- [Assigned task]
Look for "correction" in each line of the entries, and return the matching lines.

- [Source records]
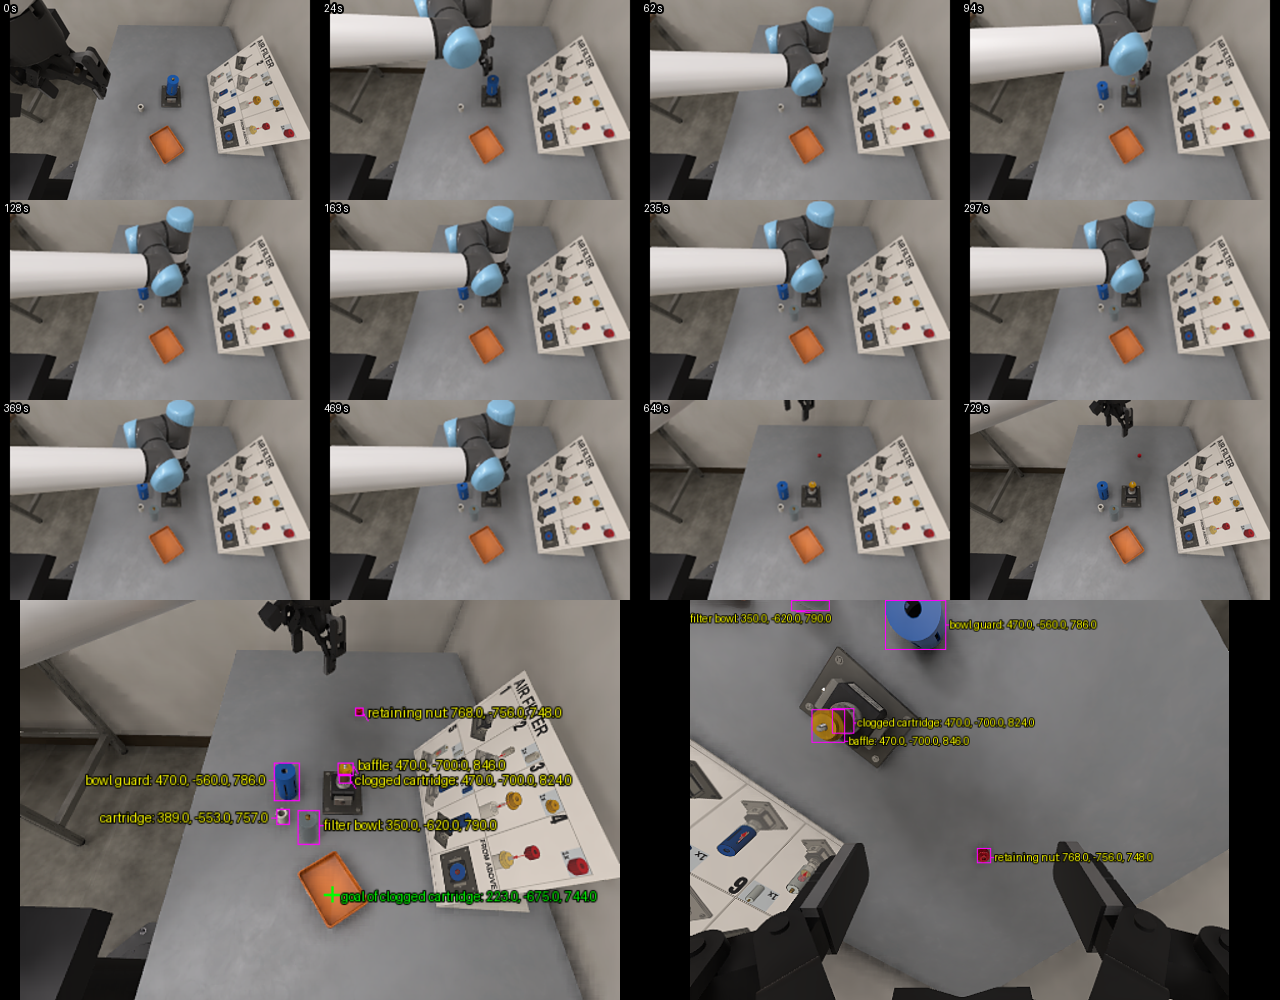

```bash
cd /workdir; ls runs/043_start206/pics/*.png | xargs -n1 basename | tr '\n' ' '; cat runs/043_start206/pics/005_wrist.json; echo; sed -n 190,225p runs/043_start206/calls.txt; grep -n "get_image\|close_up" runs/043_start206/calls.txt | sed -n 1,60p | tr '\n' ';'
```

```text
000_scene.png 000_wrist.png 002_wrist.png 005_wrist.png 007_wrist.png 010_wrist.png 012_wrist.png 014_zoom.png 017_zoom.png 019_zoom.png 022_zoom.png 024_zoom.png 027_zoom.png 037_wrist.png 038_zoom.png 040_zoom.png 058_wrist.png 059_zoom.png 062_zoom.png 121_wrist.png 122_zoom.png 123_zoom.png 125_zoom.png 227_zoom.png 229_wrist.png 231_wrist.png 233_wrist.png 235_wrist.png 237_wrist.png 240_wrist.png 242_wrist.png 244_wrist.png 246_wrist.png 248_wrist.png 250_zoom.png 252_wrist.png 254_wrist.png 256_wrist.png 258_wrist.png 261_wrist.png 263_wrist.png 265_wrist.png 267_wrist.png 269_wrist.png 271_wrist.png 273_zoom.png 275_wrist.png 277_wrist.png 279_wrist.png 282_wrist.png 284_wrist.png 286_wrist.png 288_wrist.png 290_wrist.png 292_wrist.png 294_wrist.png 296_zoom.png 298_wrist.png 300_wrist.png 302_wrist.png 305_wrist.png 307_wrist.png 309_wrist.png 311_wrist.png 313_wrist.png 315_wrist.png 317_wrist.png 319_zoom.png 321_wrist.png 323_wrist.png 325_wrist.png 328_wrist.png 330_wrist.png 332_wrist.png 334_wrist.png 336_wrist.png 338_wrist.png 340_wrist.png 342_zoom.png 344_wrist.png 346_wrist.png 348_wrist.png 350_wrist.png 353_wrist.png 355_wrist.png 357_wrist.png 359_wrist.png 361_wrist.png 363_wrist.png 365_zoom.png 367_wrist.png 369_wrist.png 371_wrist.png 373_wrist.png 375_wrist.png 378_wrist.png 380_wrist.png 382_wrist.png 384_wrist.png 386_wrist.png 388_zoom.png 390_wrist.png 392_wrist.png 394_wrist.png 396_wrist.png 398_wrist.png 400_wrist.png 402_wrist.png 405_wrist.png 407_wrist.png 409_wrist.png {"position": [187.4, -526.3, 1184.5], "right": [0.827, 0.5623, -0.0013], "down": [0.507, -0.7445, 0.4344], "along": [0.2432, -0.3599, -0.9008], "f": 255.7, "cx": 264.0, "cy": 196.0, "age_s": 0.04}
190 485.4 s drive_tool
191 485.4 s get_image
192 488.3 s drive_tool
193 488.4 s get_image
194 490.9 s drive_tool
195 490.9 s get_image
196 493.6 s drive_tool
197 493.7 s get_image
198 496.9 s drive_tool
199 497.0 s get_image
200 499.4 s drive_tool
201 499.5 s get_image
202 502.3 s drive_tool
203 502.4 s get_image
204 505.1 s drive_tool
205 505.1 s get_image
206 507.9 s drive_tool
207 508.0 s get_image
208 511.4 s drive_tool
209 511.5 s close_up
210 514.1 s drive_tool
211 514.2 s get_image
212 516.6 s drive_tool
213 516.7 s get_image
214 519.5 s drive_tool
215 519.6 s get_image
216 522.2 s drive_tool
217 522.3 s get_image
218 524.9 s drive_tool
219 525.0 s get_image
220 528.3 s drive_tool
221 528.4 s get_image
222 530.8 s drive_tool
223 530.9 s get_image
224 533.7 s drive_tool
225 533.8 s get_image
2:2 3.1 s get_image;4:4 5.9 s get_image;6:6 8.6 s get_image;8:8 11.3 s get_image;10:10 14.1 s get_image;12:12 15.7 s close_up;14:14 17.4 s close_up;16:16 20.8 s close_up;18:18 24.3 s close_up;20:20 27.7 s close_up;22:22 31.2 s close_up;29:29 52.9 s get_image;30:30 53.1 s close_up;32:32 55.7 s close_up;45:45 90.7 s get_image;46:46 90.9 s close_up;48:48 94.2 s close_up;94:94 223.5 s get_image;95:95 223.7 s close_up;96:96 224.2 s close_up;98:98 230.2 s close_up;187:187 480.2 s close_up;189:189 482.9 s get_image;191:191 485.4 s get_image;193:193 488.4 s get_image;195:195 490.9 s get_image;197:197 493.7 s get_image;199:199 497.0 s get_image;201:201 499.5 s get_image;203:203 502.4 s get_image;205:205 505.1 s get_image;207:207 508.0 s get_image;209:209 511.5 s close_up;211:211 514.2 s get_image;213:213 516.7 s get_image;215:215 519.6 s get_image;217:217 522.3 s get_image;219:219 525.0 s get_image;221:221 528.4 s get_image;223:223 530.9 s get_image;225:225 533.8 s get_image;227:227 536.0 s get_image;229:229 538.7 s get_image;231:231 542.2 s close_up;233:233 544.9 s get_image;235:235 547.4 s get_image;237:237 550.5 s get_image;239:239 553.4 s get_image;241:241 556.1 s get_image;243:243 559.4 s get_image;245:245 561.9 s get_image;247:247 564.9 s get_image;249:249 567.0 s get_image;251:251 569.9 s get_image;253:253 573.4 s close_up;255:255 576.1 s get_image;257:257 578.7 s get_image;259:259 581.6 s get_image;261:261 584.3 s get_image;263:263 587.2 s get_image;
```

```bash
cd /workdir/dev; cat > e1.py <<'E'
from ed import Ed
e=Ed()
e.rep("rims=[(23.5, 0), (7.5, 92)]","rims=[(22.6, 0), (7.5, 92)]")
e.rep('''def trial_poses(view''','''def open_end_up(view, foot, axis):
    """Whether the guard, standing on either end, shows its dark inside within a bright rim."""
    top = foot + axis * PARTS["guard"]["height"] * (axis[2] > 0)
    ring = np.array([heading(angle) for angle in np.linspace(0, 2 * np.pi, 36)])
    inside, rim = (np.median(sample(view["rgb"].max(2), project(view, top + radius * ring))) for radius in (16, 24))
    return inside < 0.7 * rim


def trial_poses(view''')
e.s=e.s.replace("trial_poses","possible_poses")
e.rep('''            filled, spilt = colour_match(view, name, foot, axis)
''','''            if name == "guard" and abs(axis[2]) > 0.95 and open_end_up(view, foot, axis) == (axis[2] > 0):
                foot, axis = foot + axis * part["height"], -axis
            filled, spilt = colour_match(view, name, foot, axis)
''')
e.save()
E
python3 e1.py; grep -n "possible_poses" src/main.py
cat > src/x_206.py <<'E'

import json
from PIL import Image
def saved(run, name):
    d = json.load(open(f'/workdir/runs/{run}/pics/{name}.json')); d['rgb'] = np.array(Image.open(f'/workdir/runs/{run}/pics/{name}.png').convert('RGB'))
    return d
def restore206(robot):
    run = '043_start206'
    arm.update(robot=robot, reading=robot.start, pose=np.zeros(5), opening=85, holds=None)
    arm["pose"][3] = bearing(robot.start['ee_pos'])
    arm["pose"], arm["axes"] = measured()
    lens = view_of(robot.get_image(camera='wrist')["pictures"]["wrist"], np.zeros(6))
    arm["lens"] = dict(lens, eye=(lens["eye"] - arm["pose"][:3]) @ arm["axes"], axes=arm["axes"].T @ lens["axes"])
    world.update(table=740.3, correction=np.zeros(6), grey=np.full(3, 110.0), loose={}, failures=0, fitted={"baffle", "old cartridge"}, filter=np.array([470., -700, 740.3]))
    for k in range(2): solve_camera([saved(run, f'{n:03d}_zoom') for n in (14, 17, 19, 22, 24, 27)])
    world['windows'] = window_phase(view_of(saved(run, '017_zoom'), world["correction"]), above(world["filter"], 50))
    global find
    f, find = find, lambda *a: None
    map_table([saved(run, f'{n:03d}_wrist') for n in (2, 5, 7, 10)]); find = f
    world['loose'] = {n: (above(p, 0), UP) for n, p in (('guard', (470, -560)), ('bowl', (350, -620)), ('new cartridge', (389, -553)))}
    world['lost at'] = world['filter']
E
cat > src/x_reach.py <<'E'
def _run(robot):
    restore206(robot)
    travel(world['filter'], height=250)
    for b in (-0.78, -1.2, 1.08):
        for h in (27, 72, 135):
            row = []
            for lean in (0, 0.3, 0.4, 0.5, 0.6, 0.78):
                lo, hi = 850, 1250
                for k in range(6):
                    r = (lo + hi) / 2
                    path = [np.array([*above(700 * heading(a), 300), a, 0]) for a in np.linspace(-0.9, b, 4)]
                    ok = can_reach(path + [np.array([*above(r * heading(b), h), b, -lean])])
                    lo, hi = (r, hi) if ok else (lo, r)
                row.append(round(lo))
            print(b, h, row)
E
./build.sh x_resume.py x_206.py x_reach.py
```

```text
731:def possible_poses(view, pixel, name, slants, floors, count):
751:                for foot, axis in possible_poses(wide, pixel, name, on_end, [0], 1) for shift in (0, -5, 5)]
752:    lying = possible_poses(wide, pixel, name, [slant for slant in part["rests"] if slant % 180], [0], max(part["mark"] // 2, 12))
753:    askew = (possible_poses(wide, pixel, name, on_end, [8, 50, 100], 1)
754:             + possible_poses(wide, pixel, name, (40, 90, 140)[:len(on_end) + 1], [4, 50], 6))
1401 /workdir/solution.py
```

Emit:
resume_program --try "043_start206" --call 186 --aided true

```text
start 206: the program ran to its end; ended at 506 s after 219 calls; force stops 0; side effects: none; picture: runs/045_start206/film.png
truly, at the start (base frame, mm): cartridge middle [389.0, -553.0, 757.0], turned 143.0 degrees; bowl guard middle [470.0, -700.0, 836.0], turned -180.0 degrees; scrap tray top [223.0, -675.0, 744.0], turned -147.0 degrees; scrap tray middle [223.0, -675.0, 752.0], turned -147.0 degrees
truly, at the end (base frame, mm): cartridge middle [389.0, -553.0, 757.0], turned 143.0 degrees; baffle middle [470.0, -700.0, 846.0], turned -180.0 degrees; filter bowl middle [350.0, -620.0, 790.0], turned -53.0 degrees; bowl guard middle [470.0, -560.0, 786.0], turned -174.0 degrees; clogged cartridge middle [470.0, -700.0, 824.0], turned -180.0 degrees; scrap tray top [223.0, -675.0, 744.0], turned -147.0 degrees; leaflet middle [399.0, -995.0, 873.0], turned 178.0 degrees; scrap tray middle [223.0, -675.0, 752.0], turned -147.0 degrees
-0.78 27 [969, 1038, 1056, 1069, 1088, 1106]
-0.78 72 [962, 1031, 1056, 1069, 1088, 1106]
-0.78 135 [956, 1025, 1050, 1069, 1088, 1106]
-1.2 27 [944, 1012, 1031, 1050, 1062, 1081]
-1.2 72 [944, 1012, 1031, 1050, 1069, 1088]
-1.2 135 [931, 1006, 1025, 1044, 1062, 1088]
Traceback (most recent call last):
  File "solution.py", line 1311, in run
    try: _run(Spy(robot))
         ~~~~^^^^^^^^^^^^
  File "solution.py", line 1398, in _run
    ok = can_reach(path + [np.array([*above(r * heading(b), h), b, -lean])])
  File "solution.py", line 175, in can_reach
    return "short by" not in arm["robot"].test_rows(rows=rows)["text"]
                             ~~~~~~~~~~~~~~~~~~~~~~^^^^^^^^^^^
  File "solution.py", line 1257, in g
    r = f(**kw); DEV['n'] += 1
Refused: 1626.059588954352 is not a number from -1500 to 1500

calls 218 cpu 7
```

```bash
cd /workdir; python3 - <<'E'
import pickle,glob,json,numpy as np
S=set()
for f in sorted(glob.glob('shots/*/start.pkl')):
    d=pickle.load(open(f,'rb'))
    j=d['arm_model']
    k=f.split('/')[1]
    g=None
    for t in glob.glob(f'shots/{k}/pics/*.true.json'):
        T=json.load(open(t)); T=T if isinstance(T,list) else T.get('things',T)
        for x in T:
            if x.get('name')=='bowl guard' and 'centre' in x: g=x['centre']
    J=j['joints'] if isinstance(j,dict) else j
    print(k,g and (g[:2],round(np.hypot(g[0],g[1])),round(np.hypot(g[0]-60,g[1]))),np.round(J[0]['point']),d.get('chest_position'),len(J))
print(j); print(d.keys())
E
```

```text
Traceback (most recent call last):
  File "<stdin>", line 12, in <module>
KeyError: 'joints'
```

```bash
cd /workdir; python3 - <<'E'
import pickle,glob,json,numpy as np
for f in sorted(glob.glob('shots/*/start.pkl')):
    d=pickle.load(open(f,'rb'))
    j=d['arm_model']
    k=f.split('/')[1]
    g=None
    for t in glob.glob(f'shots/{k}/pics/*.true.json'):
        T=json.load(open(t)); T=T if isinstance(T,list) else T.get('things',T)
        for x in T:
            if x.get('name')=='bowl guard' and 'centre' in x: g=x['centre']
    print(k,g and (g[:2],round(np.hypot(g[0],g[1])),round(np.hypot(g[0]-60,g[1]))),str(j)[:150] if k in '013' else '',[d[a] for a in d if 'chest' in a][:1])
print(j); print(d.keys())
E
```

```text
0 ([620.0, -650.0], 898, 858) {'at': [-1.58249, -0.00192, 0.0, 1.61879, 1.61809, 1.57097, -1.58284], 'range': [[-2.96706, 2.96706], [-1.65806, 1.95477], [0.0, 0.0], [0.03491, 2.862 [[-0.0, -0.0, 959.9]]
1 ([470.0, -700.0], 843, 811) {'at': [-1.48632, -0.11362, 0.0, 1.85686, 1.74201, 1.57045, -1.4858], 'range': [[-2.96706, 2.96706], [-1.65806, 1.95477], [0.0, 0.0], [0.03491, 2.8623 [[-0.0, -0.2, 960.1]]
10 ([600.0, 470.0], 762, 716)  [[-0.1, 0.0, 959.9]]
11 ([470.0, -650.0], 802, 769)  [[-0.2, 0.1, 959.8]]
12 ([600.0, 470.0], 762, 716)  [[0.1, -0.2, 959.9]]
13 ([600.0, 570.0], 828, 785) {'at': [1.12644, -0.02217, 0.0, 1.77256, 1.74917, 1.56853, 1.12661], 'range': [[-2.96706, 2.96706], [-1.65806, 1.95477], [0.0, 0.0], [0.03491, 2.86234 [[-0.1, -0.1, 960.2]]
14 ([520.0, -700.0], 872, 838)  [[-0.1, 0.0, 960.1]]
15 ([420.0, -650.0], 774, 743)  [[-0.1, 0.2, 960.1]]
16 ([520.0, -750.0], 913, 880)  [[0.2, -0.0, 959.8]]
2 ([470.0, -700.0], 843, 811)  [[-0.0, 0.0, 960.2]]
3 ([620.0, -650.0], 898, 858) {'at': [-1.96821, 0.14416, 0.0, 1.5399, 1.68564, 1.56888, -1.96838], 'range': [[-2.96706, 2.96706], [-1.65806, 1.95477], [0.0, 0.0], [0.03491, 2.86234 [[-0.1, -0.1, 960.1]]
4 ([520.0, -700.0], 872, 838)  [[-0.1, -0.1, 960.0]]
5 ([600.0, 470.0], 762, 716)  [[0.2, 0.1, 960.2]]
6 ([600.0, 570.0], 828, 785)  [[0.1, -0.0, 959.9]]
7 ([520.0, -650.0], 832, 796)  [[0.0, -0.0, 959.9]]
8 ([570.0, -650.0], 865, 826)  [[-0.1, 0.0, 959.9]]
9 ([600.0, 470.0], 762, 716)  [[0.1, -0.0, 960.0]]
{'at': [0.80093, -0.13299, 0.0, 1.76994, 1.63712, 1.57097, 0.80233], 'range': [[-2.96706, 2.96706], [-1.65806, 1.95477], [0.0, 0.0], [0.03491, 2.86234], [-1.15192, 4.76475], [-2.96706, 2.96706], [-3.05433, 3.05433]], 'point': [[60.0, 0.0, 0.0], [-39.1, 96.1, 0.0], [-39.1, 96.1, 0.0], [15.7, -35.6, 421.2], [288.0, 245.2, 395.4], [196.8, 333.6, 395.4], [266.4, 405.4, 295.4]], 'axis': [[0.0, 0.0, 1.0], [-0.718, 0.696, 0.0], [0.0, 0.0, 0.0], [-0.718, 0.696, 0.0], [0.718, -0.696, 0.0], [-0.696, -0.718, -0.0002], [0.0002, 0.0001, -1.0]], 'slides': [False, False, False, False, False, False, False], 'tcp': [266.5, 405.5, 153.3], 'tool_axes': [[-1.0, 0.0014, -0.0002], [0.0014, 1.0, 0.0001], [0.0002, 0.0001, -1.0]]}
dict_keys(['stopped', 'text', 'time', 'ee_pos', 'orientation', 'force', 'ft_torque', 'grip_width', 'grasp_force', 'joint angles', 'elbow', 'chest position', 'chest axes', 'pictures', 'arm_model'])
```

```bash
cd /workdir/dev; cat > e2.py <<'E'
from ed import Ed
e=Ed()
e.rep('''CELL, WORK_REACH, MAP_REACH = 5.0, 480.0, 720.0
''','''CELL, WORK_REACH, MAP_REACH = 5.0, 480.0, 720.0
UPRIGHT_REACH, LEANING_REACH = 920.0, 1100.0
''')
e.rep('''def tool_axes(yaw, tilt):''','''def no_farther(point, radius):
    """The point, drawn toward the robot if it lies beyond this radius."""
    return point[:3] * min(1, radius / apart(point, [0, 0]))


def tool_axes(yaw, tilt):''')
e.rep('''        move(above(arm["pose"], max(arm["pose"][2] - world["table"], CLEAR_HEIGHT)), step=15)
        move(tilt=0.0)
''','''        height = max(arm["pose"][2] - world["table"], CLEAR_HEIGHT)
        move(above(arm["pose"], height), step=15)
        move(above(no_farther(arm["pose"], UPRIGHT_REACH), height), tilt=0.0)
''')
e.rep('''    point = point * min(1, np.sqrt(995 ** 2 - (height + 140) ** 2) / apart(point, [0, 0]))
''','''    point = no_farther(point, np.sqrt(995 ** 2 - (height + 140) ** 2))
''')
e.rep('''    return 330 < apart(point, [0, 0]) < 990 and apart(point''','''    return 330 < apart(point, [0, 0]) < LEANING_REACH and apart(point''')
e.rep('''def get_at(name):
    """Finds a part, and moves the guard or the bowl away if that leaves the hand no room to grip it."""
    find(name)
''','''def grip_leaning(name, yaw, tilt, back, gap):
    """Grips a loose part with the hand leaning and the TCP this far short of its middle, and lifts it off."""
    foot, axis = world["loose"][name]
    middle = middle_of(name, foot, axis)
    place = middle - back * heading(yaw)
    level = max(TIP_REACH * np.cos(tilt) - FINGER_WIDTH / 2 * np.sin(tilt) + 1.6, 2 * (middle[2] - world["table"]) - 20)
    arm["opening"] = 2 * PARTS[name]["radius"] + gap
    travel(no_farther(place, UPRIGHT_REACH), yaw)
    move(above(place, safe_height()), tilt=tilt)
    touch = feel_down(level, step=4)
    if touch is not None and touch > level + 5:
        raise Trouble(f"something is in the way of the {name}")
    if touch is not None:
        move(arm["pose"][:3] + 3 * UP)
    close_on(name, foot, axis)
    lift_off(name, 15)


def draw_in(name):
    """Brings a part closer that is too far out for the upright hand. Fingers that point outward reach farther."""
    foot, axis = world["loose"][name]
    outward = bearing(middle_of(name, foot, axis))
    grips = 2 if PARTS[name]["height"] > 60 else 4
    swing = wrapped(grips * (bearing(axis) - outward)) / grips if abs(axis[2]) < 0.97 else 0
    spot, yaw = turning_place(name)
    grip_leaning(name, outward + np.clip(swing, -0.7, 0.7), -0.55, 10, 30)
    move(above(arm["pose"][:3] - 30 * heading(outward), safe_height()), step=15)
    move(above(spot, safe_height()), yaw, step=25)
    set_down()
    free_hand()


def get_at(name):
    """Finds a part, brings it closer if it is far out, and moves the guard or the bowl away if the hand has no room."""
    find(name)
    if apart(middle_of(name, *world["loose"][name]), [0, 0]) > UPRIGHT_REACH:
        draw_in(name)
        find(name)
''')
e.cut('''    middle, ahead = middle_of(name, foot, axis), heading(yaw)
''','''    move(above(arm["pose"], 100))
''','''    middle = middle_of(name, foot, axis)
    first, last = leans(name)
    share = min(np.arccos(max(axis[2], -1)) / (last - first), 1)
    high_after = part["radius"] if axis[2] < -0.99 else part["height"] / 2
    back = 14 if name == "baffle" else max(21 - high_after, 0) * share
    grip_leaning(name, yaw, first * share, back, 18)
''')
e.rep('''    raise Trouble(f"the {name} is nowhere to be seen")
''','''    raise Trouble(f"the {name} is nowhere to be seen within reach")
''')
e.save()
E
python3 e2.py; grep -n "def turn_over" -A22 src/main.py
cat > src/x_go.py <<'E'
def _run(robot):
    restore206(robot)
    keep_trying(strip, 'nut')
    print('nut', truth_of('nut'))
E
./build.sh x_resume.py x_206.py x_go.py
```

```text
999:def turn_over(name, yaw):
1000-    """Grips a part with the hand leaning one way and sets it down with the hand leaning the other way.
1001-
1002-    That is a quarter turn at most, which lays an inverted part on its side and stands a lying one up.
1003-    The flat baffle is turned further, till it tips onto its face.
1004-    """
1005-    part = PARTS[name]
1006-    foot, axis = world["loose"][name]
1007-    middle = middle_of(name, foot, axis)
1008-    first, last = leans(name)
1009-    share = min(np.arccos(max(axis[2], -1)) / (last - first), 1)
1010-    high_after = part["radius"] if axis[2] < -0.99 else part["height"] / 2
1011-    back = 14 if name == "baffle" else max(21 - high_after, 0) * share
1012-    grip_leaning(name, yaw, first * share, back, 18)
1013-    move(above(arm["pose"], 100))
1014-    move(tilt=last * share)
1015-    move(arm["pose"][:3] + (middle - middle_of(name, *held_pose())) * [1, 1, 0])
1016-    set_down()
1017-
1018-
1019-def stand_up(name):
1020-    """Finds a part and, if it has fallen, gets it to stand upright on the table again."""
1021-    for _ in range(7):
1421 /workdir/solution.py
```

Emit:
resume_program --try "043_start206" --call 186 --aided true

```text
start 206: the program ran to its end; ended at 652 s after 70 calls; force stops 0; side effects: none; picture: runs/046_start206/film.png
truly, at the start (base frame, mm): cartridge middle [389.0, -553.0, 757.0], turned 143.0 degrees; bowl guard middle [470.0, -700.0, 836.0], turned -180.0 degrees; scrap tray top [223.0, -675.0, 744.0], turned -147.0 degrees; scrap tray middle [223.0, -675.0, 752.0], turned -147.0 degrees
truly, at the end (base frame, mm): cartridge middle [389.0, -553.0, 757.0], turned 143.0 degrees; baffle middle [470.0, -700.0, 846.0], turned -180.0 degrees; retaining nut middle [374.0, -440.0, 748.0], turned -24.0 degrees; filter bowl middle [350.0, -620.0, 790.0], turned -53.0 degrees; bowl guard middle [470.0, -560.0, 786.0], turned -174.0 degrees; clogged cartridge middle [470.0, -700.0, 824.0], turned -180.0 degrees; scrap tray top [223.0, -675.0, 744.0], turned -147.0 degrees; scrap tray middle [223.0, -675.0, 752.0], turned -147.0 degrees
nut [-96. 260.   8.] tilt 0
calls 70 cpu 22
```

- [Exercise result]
    world.update(table=740.3, correction=np.zeros(6), grey=np.full(3, 110.0), loose={}, failures=0, fitted={"baffle", "old cartridge"}, filter=np.array([470., -700, 740.3]))
    world['windows'] = window_phase(view_of(saved(run, '017_zoom'), world["correction"]), above(world["filter"], 50))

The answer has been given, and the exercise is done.